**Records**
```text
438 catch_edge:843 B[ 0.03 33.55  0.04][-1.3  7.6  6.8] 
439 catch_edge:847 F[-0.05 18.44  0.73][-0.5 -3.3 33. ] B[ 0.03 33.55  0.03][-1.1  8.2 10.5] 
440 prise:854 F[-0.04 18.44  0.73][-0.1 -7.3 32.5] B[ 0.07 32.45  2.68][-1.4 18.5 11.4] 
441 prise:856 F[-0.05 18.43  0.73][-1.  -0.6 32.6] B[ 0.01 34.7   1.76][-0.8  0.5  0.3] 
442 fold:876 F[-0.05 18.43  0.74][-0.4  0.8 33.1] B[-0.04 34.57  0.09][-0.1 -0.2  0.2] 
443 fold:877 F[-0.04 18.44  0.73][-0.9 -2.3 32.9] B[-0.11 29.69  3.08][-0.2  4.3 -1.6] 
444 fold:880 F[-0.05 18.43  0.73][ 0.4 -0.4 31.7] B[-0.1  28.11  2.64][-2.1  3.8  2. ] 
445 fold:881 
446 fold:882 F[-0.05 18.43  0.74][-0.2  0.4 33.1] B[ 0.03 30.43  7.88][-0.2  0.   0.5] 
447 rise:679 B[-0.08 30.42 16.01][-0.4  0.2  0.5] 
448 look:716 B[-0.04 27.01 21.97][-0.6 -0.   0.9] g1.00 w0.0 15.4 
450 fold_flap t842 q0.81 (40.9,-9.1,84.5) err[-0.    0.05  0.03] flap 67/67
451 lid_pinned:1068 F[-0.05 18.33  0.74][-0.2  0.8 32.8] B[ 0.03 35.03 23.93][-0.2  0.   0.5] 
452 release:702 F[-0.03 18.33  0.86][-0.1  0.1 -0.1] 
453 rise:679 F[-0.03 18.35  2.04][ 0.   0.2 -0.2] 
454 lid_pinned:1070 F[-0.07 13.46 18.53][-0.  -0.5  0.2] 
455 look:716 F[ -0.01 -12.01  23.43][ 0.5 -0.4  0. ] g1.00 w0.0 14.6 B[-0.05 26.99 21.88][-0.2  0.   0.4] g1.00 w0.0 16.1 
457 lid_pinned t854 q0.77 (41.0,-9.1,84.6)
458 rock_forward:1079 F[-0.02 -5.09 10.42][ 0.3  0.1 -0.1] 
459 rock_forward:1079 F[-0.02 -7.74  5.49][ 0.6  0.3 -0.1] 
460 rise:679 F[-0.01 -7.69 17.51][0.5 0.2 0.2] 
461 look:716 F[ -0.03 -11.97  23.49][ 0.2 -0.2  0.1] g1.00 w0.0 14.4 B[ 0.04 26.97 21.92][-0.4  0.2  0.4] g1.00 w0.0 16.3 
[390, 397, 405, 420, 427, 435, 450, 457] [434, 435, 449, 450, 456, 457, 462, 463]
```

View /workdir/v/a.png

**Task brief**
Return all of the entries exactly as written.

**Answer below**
```text
438 catch_edge:843 B[ 0.03 33.55  0.04][-1.3  7.6  6.8] 
439 catch_edge:847 F[-0.05 18.44  0.73][-0.5 -3.3 33. ] B[ 0.03 33.55  0.03][-1.1  8.2 10.5] 
440 prise:854 F[-0.04 18.44  0.73][-0.1 -7.3 32.5] B[ 0.07 32.45  2.68][-1.4 18.5 11.4] 
441 prise:856 F[-0.05 18.43  0.73][-1.  -0.6 32.6] B[ 0.01 34.7   1.76][-0.8  0.5  0.3] 
442 fold:876 F[-0.05 18.43  0.74][-0.4  0.8 33.1] B[-0.04 34.57  0.09][-0.1 -0.2  0.2] 
443 fold:877 F[-0.04 18.44  0.73][-0.9 -2.3 32.9] B[-0.11 29.69  3.08][-0.2  4.3 -1.6] 
444 fold:880 F[-0.05 18.43  0.73][ 0.4 -0.4 31.7] B[-0.1  28.11  2.64][-2.1  3.8  2. ] 
445 fold:881 
446 fold:882 F[-0.05 18.43  0.74][-0.2  0.4 33.1] B[ 0.03 30.43  7.88][-0.2  0.   0.5] 
447 rise:679 B[-0.08 30.42 16.01][-0.4  0.2  0.5] 
448 look:716 B[-0.04 27.01 21.97][-0.6 -0.   0.9] g1.00 w0.0 15.4 
450 fold_flap t842 q0.81 (40.9,-9.1,84.5) err[-0.    0.05  0.03] flap 67/67
451 lid_pinned:1068 F[-0.05 18.33  0.74][-0.2  0.8 32.8] B[ 0.03 35.03 23.93][-0.2  0.   0.5] 
452 release:702 F[-0.03 18.33  0.86][-0.1  0.1 -0.1] 
453 rise:679 F[-0.03 18.35  2.04][ 0.   0.2 -0.2] 
454 lid_pinned:1070 F[-0.07 13.46 18.53][-0.  -0.5  0.2] 
455 look:716 F[ -0.01 -12.01  23.43][ 0.5 -0.4  0. ] g1.00 w0.0 14.6 B[-0.05 26.99 21.88][-0.2  0.   0.4] g1.00 w0.0 16.1 
457 lid_pinned t854 q0.77 (41.0,-9.1,84.6)
458 rock_forward:1079 F[-0.02 -5.09 10.42][ 0.3  0.1 -0.1] 
459 rock_forward:1079 F[-0.02 -7.74  5.49][ 0.6  0.3 -0.1] 
460 rise:679 F[-0.01 -7.69 17.51][0.5 0.2 0.2] 
461 look:716 F[ -0.03 -11.97  23.49][ 0.2 -0.2  0.1] g1.00 w0.0 14.4 B[ 0.04 26.97 21.92][-0.4  0.2  0.4] g1.00 w0.0 16.3 
[390, 397, 405, 420, 427, 435, 450, 457] [434, 435, 449, 450, 456, 457, 462, 463]
```

View /workdir/v/a.png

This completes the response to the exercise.